Hyundai Made a Highly Manoeuvrable, Drink-Serving, Baby-Carrying Robot

Hyundai Made a Highly Manoeuvrable, Drink-Serving, Baby-Carrying Robot

The most common approach to designing robots capable of handling any terrain is to copy Mother Nature’s designs, as Boston Dynamics did with its Spot quadruped. But humans have come up with some clever ideas for getting around too — like the wheel. So, Hyundai is using a hybrid approach for a new robot platform that treats each of its wheels like an articulated leg.

As robots start to creep their way into our daily lives, they don’t quite look like the advanced automatons that science fiction predicted — at least not yet. For now, they’re taking over simpler tasks, and robots like Spot currently function as intelligent pack mules, carrying cargo like cameras, sensors, and scanners so they can perform mundane or dangerous tasks like inspections so humans don’t have to.

Hyundai’s Mobile Eccentric Droid — or MobED, for short — is designed for roughly the same sorts of tasks, but it improves upon robots like Spot with the use of four independent and highly adjustable wheels that ensure the robot’s flat rectangular body can be kept level and stable even when traversing uneven terrain. Each wheel uses three electric motors for steering and adjusting the posture of MobED’s primary platform which allows the robot to easily navigate tight corners and even steep inclines while keeping cargo safely secure.

Weighing in at just over 50 kg, the use of wheels allows MobED to hit a top speed of almost 31 km per hour and drive at that speed for almost four hours on a single charge. That’s considerably faster than robots like Boston Dynamics’s Spot whose use of four articulated legs limits its top to speed to just below four miles per hour with about 90 minutes of run time. The active stabilisation also makes MobED’s flat rectangular body more versatile. In addition to applications like carrying a mountain of shipping boxes, Hyundai envisions several other applications for the platform, including an autonomous baby stroller, a mobility device, or even a self-powered and programmable camera dolly for the motion picture industry.

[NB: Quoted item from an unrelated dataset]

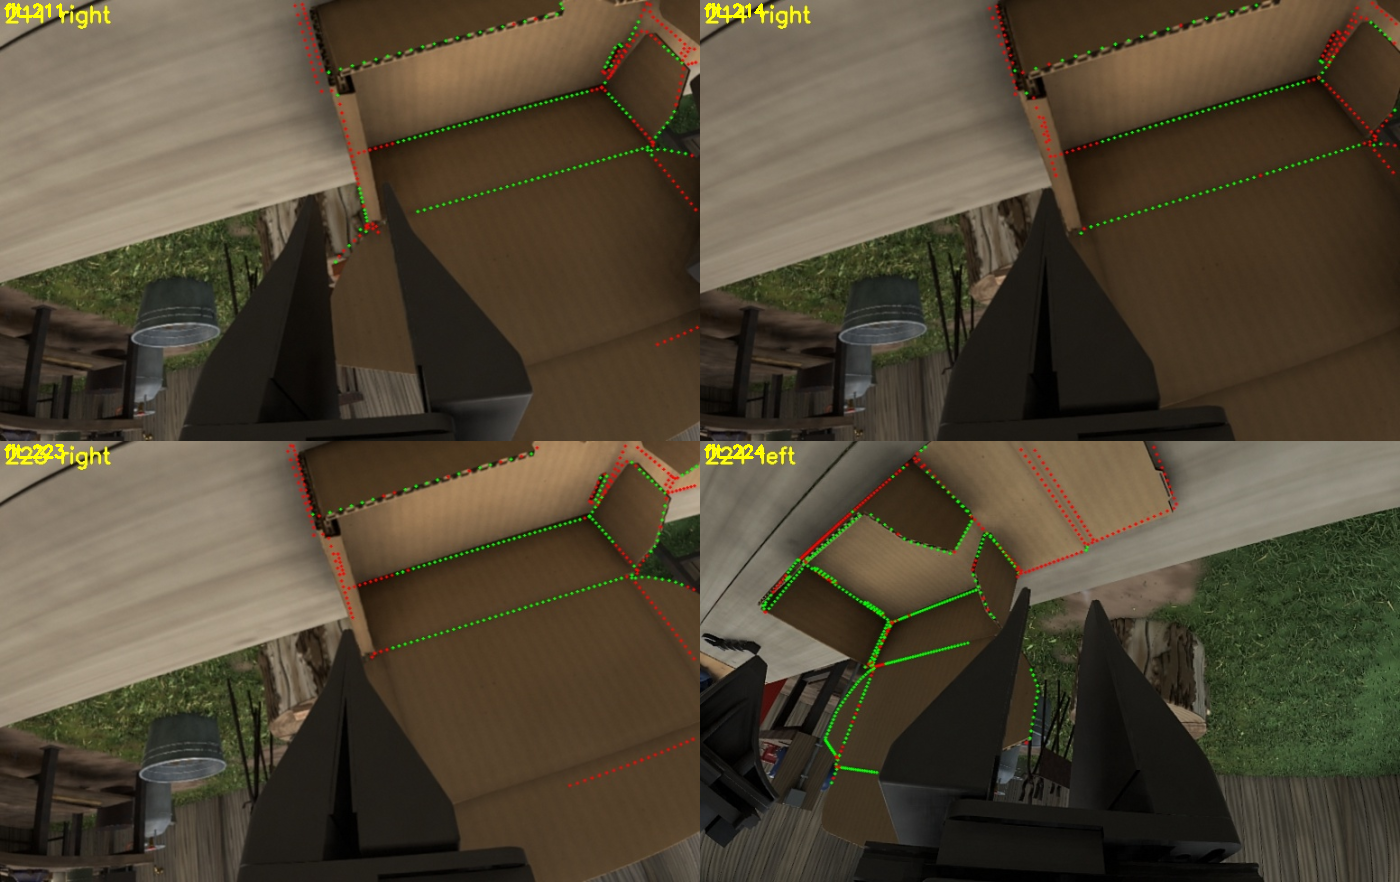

The company hasn’t revealed details on MobED’s carrying capacity, but the platform can presumably be scaled up with larger wheels and more powerful components and motors to increase the type and amount of cargo it can carry. Hyundai will be demonstrating MobED at the Consumer Electronics Show in Las Vegas next month, with hopefully more details about whether this will remain a concept, or be developed into a device consumers can actually get their hands on.